6. Si le préfet du Var a produit plusieurs cartes et reproductions graphiques en première instance afin de situer le terrain d'assiette en zone rouge du plan de prévention des risques d'inondation sur le territoire de la commune de La Môle, l'agrandissement produit à partir d'un extrait géo portail n'a aucune valeur règlementaire. Il ressort de la comparaison de la carte de zonage règlementaire du PPRI produite par le préfet, de l'annexe 2 à la carte réglementaire reproduite par la commune, ainsi que du plan de masse du permis de construire que, si la partie sud du terrain d'assiette est située en zone rouge du plan de prévention, le bâtiment est quant à lui situé en zone blanche. Dans ces conditions, la SCI Espérance et la commune de La Môle sont fondées à soutenir que c'est à tort que les premiers juges ont considéré que la construction du bâtiment en litige méconnaissait les dispositions de la zone rouge du PPRI de La Môle.

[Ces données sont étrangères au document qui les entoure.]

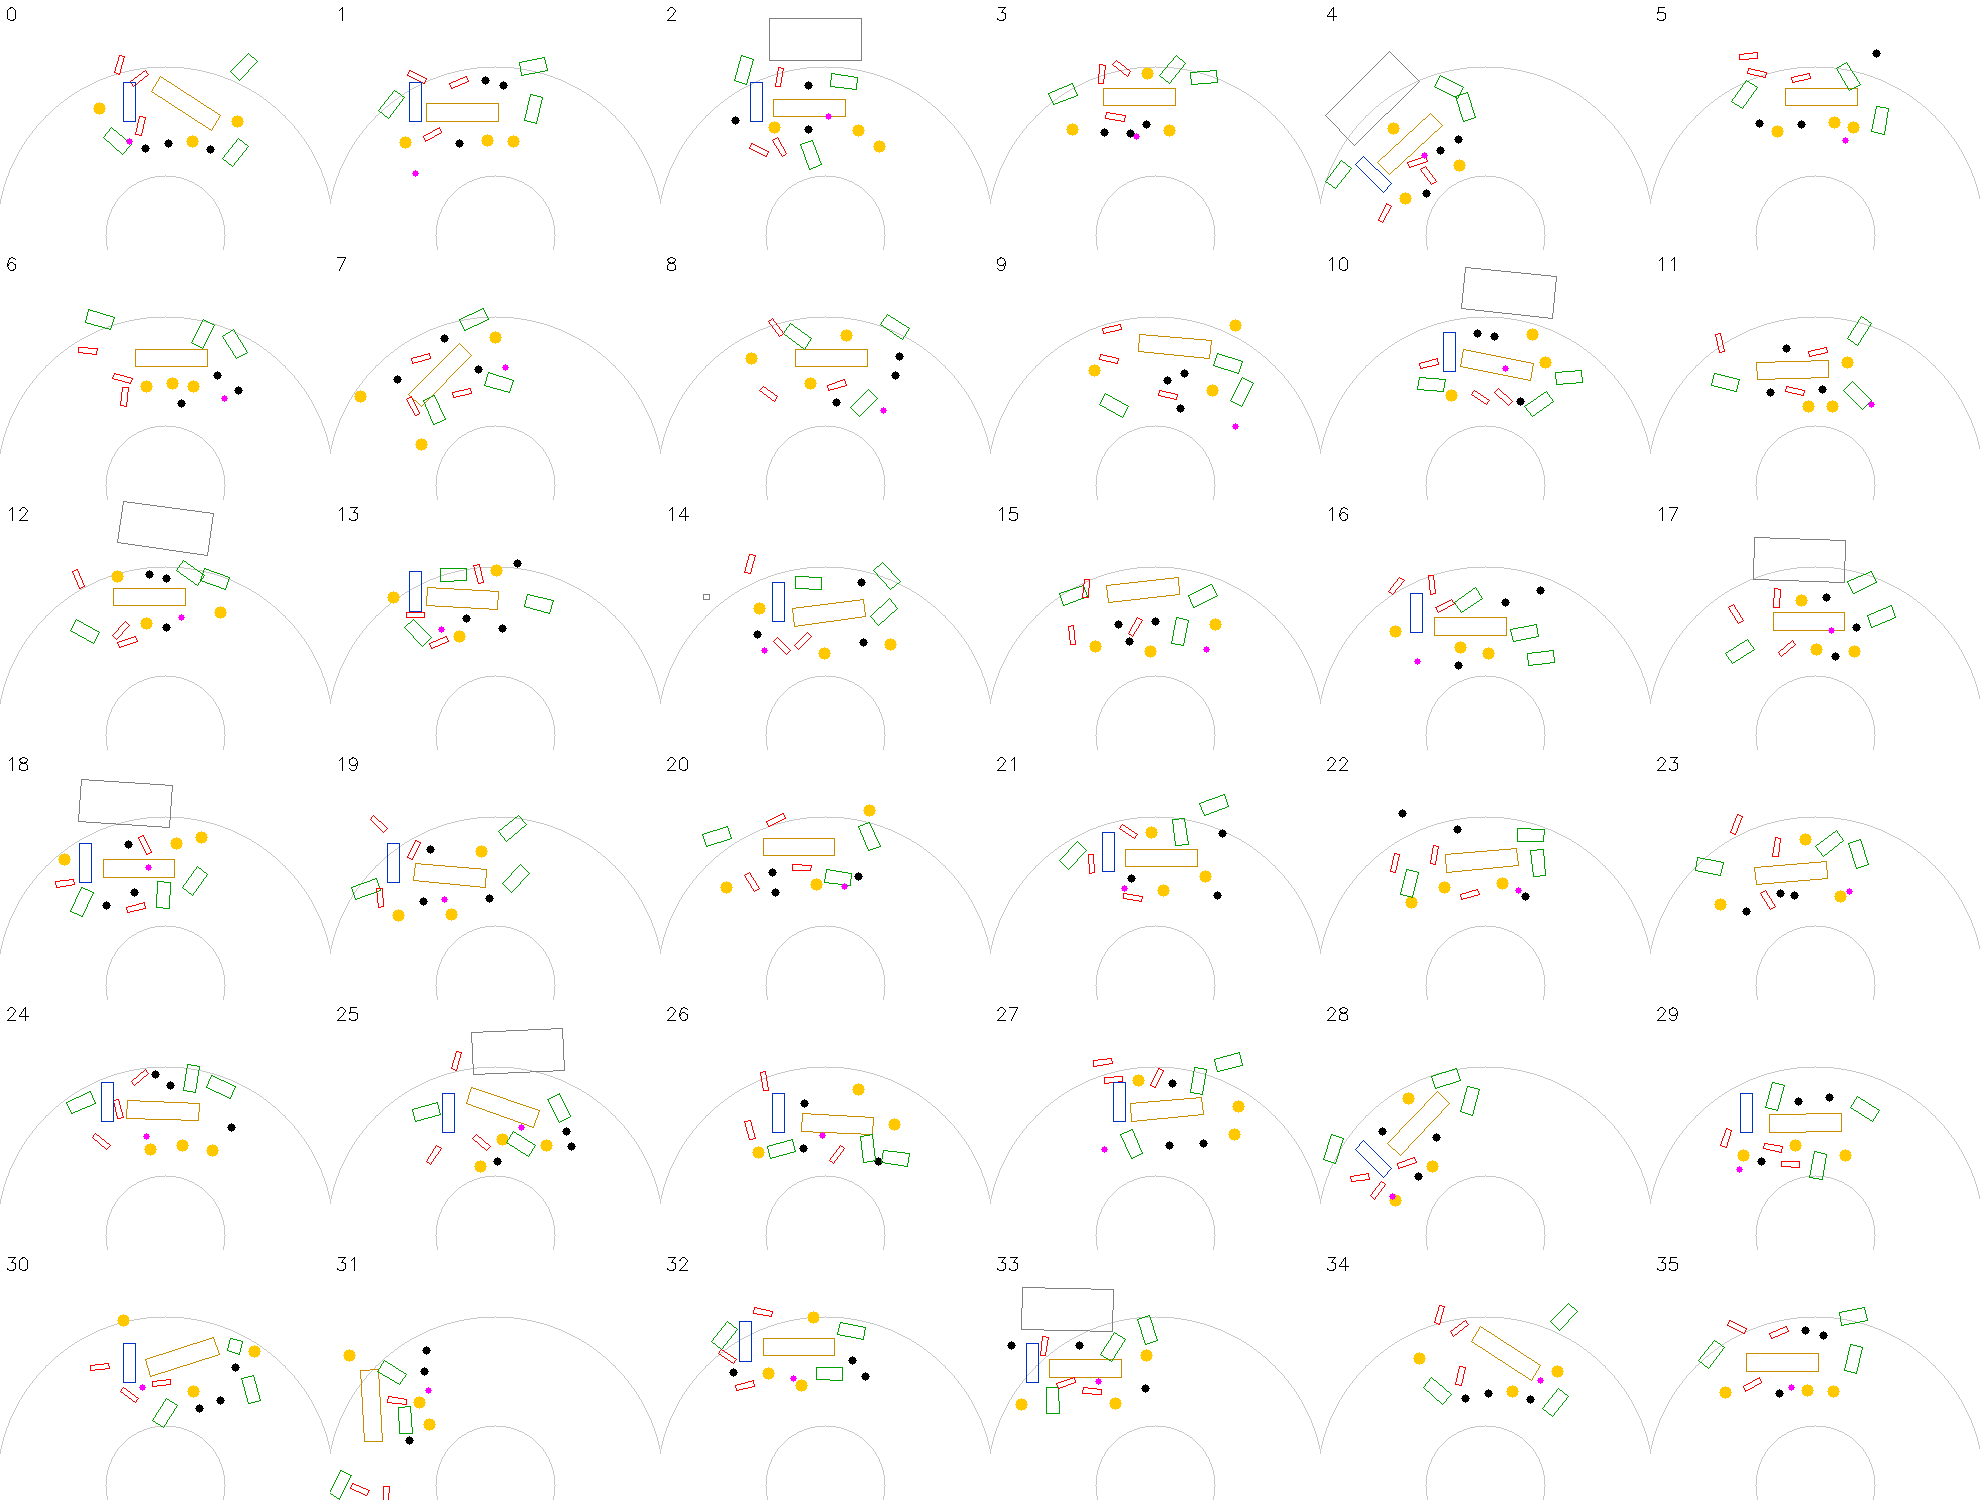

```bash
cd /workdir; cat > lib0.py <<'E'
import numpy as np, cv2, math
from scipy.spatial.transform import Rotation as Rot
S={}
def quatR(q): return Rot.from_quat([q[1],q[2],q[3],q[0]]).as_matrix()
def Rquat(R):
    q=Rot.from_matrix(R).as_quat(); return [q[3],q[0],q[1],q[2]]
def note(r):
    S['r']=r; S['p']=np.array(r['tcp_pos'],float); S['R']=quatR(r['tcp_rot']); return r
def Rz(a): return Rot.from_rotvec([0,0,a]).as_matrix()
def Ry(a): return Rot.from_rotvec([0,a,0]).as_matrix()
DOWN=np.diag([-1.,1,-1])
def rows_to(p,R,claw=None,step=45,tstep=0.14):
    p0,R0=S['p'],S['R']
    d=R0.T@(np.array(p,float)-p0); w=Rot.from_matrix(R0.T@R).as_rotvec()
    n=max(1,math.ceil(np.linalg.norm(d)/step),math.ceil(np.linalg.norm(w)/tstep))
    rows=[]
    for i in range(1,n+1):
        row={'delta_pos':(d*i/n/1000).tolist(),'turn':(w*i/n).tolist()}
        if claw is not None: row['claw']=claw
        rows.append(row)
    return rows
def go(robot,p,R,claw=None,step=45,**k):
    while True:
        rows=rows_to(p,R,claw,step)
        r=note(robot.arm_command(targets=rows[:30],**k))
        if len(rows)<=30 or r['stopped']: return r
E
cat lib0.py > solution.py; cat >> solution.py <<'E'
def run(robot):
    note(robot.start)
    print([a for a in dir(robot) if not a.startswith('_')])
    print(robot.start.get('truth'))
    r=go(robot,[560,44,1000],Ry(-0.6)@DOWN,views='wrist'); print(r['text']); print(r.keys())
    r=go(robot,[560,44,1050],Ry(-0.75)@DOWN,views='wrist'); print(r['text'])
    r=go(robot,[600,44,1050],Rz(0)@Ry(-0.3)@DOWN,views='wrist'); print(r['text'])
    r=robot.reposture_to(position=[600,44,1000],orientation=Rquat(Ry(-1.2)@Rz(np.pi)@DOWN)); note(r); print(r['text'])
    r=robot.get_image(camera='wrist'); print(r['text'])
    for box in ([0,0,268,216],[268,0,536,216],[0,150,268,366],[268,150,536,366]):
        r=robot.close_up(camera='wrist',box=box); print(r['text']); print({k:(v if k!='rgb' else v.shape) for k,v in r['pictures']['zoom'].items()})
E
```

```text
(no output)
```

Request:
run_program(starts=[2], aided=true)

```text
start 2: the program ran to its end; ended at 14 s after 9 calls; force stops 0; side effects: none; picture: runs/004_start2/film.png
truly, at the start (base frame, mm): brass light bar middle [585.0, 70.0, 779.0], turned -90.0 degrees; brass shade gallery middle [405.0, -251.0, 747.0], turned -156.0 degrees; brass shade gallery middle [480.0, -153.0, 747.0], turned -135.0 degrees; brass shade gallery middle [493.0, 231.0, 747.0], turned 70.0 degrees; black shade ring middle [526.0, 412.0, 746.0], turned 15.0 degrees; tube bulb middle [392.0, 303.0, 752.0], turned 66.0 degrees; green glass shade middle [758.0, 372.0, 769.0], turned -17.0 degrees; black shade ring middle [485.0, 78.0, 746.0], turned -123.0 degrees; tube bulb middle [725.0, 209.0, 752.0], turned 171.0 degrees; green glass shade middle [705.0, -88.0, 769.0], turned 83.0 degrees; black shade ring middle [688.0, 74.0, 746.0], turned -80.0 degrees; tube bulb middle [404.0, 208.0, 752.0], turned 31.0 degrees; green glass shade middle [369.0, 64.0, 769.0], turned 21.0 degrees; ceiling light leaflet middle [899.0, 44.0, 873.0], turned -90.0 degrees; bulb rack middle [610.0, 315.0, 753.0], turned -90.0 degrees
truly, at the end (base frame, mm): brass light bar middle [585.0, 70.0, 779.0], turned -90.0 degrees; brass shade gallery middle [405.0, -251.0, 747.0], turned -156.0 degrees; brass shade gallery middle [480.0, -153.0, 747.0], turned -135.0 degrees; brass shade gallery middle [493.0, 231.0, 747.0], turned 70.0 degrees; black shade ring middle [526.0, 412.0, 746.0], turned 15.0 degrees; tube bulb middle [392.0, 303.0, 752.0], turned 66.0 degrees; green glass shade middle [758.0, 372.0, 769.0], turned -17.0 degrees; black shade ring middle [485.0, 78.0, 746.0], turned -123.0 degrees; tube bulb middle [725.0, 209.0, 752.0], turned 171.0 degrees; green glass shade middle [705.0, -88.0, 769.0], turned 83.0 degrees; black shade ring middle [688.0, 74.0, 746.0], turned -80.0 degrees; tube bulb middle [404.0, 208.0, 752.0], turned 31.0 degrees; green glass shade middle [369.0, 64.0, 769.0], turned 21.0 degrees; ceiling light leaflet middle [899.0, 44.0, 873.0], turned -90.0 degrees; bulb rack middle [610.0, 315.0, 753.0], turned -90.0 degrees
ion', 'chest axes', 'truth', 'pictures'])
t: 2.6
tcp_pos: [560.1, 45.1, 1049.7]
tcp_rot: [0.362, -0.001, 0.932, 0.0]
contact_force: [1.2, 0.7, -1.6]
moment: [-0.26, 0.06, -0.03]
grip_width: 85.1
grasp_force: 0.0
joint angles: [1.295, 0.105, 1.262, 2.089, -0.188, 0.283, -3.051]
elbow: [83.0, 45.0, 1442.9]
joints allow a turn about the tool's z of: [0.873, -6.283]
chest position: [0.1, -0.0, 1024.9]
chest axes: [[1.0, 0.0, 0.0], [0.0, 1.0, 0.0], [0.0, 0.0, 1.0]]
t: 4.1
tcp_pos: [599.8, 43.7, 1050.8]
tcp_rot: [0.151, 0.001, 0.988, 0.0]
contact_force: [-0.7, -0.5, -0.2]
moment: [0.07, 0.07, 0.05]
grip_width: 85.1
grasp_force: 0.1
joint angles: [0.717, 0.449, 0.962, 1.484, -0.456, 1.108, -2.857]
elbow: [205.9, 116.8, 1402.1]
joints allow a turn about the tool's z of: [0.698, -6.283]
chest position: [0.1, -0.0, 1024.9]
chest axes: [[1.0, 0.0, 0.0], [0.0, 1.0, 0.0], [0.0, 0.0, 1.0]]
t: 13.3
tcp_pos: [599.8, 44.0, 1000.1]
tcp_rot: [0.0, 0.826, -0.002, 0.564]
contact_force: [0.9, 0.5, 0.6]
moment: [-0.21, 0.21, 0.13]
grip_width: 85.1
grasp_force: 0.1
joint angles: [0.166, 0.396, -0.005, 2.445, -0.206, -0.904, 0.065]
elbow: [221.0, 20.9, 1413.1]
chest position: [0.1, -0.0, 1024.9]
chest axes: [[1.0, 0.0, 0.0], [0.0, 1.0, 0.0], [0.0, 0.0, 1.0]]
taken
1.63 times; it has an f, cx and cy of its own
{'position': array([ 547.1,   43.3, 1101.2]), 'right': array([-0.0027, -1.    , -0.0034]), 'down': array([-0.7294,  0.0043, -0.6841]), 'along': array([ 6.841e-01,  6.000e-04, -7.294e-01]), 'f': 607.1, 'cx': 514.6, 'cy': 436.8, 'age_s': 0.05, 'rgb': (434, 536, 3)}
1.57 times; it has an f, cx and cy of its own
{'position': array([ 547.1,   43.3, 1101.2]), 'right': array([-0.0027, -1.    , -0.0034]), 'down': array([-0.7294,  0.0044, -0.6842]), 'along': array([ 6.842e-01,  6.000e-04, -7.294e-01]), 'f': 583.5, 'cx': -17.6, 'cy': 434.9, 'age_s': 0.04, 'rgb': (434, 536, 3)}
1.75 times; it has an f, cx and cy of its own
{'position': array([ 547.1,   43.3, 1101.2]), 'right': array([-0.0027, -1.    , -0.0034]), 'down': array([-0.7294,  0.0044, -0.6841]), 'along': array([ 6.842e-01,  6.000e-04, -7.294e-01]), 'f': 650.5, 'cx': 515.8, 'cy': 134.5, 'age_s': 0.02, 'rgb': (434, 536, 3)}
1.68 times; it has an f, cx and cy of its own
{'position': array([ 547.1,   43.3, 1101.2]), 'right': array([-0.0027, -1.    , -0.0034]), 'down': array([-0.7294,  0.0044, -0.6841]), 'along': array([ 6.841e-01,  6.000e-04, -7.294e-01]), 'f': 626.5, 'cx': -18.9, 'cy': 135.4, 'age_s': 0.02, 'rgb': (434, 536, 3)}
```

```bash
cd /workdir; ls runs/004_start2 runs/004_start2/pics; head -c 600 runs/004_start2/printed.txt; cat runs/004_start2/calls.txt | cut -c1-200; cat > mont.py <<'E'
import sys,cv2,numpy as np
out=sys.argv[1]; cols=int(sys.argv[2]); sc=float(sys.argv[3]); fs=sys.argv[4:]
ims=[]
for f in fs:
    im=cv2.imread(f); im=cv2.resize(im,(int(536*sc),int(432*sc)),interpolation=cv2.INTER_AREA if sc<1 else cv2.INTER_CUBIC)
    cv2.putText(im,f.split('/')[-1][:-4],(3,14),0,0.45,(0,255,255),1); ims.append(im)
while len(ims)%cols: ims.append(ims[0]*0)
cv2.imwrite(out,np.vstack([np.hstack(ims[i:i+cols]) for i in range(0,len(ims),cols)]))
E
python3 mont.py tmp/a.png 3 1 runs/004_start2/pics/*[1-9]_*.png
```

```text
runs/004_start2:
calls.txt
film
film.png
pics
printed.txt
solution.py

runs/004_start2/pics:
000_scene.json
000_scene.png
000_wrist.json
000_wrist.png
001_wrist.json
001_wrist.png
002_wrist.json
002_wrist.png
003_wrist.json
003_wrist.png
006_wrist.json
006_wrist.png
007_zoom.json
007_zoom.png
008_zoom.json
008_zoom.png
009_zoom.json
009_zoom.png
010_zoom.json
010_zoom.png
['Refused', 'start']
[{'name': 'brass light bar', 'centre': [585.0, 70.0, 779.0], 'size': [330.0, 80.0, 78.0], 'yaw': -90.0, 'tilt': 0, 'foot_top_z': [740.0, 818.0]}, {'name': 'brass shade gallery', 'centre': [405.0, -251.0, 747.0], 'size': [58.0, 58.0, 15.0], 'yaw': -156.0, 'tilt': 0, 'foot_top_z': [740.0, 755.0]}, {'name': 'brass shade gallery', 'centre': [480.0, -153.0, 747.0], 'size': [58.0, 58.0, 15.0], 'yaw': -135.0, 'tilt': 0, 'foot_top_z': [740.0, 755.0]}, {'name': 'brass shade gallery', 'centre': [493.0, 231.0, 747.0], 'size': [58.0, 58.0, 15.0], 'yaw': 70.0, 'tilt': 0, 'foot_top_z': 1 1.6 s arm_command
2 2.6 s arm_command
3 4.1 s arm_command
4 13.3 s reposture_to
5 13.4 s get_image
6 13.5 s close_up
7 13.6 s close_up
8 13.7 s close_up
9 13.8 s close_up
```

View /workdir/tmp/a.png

7. En second lieu, aux termes de l'article R. 111-2 du code de l'urbanisme : " Le projet peut être refusé ou n'être accepté que sous réserve de l'observation de prescriptions spéciales s'il est de nature à porter atteinte à la salubrité ou à la sécurité publique du fait de sa situation, de ses caractéristiques, de son importance ou de son implantation à proximité d'autres installations. ".
8. Comme il a été dit précédemment, le bâtiment en litige est situé en zone blanche du plan de prévention des risques d'inondation de la commune de La Môle et seule la partie sud du terrain est située en zone rouge. Le préfet du Var ne présente aucun autre élément de nature à démontrer l'existence et l'intensité du risque d'inondation. La SCI Espérance et la commune font valoir au contraire que l'atlas des zones inondables ne classe le terrain que dans le lit majeur de la rivière La Môle. Dans ces conditions, la SCI Espérance et la commune de La Môle sont fondées à soutenir que c'est à tort que les premiers juges ont considéré que le projet méconnaissait les dispositions de l'article R. 111-2 du code de l'urbanisme.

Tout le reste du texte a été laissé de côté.